An Azure NetApp Files snapshot only manipulates block pointers, creating a frozen, read-only view of a volume. By design, snapshots can't be modified, only deleted once they expire useful life on the system. Actual data blocks aren't copied, which leads to two efficiencies:
- Speed: Creating a snapshot is near-instantaneous. No matter the volume size, creating a snapshot takes only a few seconds. Reverting a volume to a snapshot is also near-instantaneous, supporting fast data recovery if you experience corruption or a malicious hijack event.
- Space: A snapshot consumes minimal storage space because it doesn't copy the data blocks of the entire volume. Two snapshots taken in sequence differ only by the blocks added or changed in the time interval between the two. You can create up to 255 snapshots per volume. Creating a snapshot doesn't impact volume performance.
You can create and maintain snapshots in two ways:
- Manual: Create on-demand snapshots by using the Azure portal, Azure CLI, Azure PowerShell, or Azure REST API.
- Automatic: Automate snapshot creation by using snapshot policies or create VM-consistent snapshots with Cloud Backup for Virtual Machines. You can set up snapshot policies by using the Azure portal, Azure CLI, Azure PowerShell, or Azure REST API.
The point of creating volume snapshots is to recover data that is corrupted or accidentally deleted, overwritten, or modified. Azure NetApp Files gives you three ways to recover data by using snapshots:
- Restore one or more files or directories from a snapshot.

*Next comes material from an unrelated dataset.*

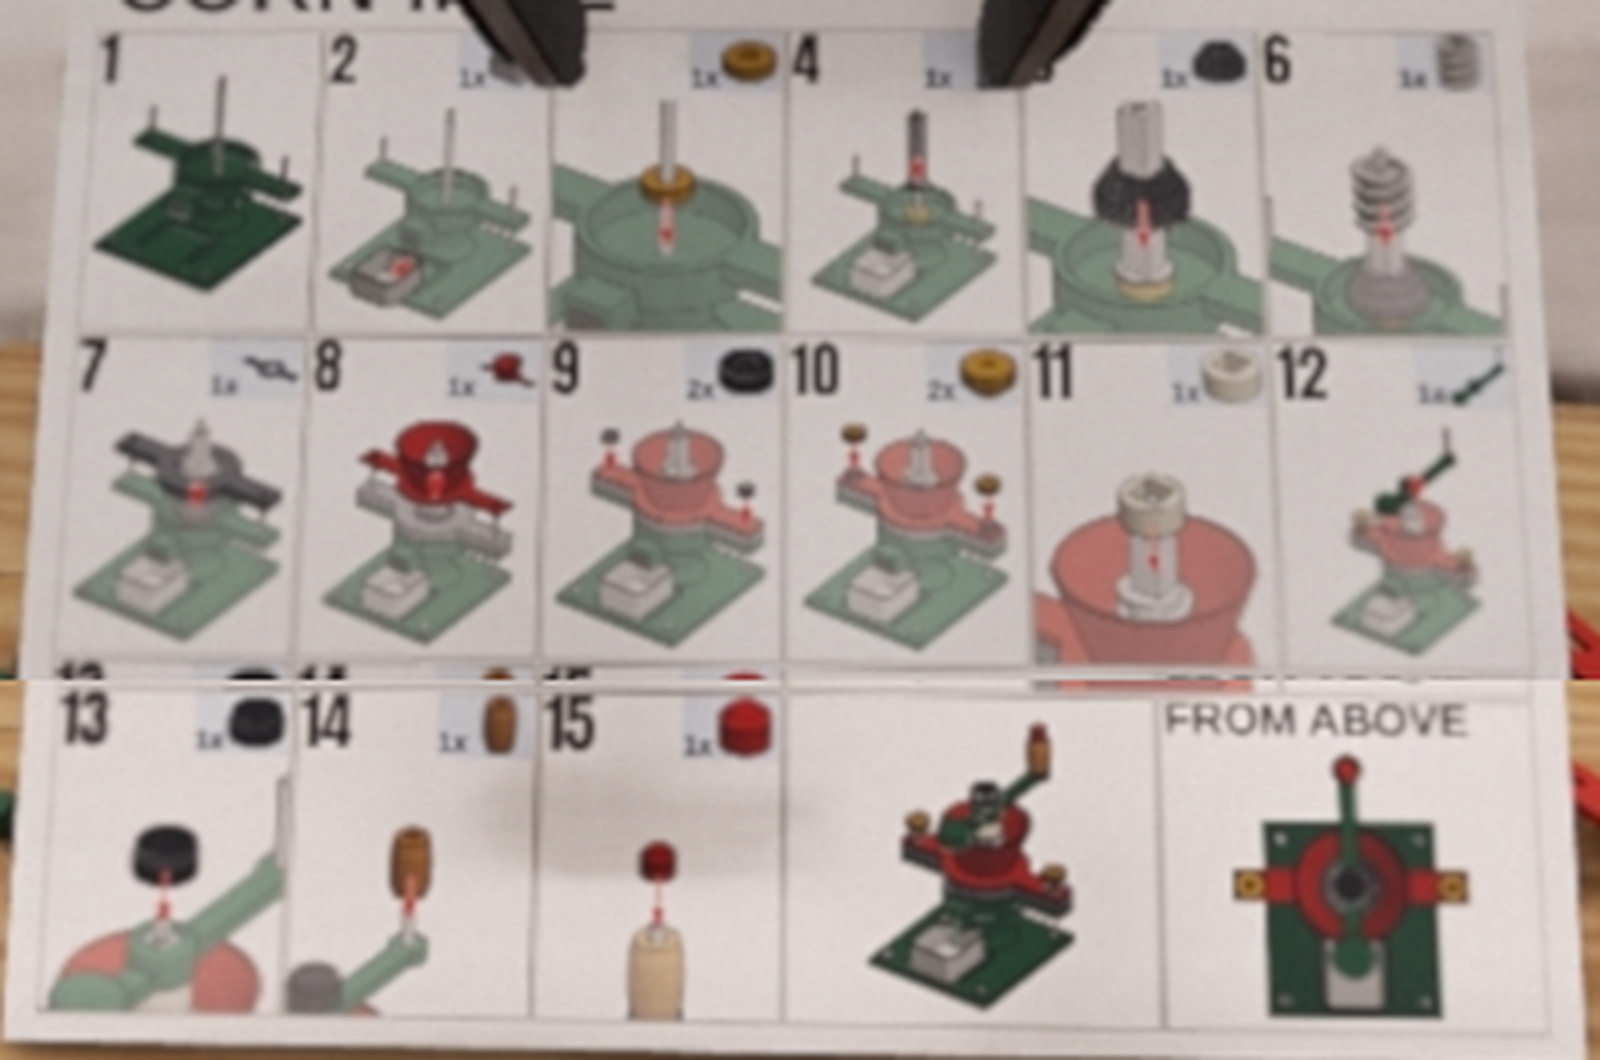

- Restore a snapshot to a new volume. This method is called cloning the volume because you're creating an identical copy of the volume in a new location.
- Restore a snapshot in-place. This method is called reverting the volume, because it returns the volume to the state it was in when you created the snapshot.
Replication
Cross-zone replication: Azure NetApp Files replication can provide data protection through cross-zone volume replication. You can asynchronously replicate data from an Azure NetApp Files volume in one zone (source) to another Azure NetApp Files volume in another zone within the same region (destination). If there's a zone outage or disaster, cross-zone replication enables you to fail over your critical applications.
Cross-region replication: Azure NetApp Files replication provides data protection through cross-region volume replication. You can asynchronously replicate data from an Azure NetApp Files volume in one region (source) to another Azure NetApp Files volume (destination) in another region (destination). This capability enables you to fail over your critical applications if there's a region-wide outage or disaster.
Integration with Azure VMware Solution
Azure NetApp Files improves utilization of AVS resources, lowers total cost of ownership (TCO), and delivers advanced data management functionality.
As business needs change, Azure NetApp Files storage can be scaled independently of AVS compute, optimizing TCO. Azure NetApp Files offloads I/O and memory from AVS hosts that can improve AVS performance and free up resources for other VMs.
Azure NetApp Files delivers enterprise grade performance, availability, and data management. Efficient snapshots and clones can rapidly create copies and protect data. Cross-zonal and cross-region replication enables integrated backup and disaster recovery for AVS VMs.